Desde  os tempos remotos, quando os homens conceberam a existência de um comando superior, um deus nas suas mais variadas formas e, psicologicamente, também, premido pela negação da evidente,  inevitável e regular ocorrência da morte - da qual toda a mente sã tem aversão, até por instinto de conservação – este, um componente inato - depois, mais tarde codificado por Freud como sendo parte de um conjunto instintivo chamado ID.  Pois, desde esse tempo, o homem concebeu, junto, a existência da vida eterna, a qual com o avanço dos séculos e mais modernamente, através da ciência, vem se confirmando de forma mais próxima do conhecimento científico regular, na forma de uma outra dimensão.
Mas, principalmente, desde os tempos que se seguiram,  em que foram surgindo as religiões, em seus mais variados formatos e credos, às quais, baseados e orientados pelo deus que concebiam, deram um código ético  para si  e  seus pares, seus  seguidores, num ecletismo sustentado, ensinados quase sempre por quem se julgava superior em seus conhecimentos da existência divina, como os seus profetas ou seus ministros, e das quais muitos se tornavam donos e arautos e que conduziam massas, usando para tal, muitas vezes, de condutas que o concebido e próprio deus não aprovaria...
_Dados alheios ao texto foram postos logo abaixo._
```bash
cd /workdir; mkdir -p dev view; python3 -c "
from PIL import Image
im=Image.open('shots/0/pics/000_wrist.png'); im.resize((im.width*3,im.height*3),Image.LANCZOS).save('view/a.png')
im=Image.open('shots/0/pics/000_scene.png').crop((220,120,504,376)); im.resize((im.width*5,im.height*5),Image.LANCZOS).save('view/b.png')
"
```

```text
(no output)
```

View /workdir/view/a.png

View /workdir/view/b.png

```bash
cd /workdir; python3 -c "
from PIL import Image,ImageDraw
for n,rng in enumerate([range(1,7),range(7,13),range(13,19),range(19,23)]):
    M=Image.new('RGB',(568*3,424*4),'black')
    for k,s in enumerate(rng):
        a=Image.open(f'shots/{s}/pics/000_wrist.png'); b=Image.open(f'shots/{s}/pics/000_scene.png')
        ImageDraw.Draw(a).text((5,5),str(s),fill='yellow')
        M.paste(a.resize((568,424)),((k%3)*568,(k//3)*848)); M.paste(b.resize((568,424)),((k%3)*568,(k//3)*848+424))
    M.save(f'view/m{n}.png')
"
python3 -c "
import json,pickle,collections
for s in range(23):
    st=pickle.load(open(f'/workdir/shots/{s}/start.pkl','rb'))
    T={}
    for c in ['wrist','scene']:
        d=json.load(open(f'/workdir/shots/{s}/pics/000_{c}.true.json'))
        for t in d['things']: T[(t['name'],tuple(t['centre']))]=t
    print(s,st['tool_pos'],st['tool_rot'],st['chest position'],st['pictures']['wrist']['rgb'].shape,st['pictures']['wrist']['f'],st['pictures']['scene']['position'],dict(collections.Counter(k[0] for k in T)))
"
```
A par dessa multiplicidade de concepções e comportamentos, essas formas, muitas vezes escravizantes, difundiram-se e consolidaram-se, nos quatro recantos do mundo e na mais profunda intimidade de cada ser, seguindo variantes sobre o mesmo tema, ou seja, a necessidade de crer- ou de ter que crer - em algo que lhe orientasse em uma direção correta, segundo a moral e cultura do local, ou nem sempre,  e que fosse sustentado  pelas evidências, pelo conhecimento e pela fé, espontânea ou de manifestação compulsória.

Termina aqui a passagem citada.